Chen and a visiting Japanese opposition lawmaker yesterday voiced their support for Lee.
Chen told Naoto Kan, a member of the lower house of the Japanese Diet, yesterday morning that Lee was just a private citizen and should be allowed to travel freely.
"[The decision] should not be influenced by politics," Chen added.
Kan, a former chairman of the Democratic Party of Japan, the largest opposition party, said the Japanese government could follow the formula set by the US in issuing visas to Taiwan's political figures to allow Lee to make the visit.
The US issued Lee a tourist visa in April of last year, setting no restrictions on his activities in the US. The US State Department at the time said the visa was granted because Lee, despite being a former head of state, was a private citizen.
Pro-Lee Japanese legislators have decided to protest the Japanese foreign ministry's apparent refusal to grant a visa to Lee, a Tokyo-based source told the Taipei Times.
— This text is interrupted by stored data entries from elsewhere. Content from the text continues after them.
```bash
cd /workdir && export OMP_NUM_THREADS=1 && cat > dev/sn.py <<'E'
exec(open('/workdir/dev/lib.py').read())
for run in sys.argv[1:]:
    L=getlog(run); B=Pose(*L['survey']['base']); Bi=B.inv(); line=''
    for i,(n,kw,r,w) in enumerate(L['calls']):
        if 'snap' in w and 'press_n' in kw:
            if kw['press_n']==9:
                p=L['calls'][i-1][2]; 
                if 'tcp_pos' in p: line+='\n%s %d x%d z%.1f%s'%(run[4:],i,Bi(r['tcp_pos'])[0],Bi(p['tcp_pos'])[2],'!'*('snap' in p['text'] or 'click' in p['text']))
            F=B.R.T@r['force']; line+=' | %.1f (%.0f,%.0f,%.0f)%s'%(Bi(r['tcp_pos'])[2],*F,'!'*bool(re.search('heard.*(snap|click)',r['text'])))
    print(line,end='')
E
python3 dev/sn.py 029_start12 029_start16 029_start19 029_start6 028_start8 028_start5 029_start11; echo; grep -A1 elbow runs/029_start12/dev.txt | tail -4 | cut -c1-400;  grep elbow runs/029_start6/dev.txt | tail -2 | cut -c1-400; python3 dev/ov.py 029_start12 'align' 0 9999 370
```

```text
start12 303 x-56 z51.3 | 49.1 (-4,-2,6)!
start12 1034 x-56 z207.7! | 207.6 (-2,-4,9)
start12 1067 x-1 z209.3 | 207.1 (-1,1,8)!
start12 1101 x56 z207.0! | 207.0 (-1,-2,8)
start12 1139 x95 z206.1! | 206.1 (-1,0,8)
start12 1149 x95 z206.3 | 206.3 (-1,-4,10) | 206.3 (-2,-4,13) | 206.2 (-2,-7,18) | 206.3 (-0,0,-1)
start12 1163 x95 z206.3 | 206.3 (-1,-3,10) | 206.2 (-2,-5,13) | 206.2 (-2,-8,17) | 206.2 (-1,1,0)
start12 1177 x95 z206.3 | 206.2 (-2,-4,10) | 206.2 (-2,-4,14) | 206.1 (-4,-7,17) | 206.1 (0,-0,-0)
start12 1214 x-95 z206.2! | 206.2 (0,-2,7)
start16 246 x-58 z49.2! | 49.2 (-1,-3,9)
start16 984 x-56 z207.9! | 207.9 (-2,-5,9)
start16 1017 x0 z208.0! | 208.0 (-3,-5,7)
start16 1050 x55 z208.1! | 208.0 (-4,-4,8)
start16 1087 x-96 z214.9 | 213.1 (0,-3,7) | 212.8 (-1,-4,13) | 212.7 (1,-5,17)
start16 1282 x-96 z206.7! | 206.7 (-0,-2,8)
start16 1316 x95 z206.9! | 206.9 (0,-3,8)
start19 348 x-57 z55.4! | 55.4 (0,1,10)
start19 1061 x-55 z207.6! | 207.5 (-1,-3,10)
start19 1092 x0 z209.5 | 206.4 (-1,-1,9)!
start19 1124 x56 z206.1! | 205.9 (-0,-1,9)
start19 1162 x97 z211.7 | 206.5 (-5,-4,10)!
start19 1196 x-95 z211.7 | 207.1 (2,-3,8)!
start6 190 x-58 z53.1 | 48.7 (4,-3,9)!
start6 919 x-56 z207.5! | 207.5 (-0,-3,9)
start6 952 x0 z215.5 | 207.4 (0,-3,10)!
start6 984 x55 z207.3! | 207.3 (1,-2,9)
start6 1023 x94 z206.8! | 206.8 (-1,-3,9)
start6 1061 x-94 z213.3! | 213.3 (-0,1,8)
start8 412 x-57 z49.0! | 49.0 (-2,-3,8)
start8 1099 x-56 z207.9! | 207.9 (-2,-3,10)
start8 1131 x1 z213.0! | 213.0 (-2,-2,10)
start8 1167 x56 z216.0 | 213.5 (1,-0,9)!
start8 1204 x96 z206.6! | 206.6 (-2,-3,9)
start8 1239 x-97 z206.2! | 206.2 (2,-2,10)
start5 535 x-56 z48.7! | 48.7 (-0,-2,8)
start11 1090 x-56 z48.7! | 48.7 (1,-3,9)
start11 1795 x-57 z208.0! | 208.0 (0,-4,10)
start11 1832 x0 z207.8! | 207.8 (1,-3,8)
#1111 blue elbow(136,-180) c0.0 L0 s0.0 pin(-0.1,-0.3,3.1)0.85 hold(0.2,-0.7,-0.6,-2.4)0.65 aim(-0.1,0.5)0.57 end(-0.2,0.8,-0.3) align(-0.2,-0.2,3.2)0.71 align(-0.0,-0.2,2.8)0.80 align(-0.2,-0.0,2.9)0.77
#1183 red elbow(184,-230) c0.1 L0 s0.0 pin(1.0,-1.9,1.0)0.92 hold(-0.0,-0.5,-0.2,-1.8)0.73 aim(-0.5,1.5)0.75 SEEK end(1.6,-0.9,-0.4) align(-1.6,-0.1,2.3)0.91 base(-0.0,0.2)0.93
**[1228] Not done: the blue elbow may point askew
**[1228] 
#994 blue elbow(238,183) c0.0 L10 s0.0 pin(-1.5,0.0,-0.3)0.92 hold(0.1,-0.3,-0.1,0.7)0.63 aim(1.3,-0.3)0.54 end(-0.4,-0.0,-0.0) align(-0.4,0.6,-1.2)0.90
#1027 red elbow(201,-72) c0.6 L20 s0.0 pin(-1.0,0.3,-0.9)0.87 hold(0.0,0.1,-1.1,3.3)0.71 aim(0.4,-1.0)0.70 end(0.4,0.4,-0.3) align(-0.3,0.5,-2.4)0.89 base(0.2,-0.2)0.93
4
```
"But now that the senior foreign ministry official has made it clear that it's unlikely Lee will get a visa even he re-applies, it's almost impossible for the ministry to change its mind even under pressure from pro-Lee forces in Japan," the source said.
But a foreign ministry official in Taipei said that it was too early to pronounce the matter dead, adding that public opinion in Japan could force the foreign ministry to think again.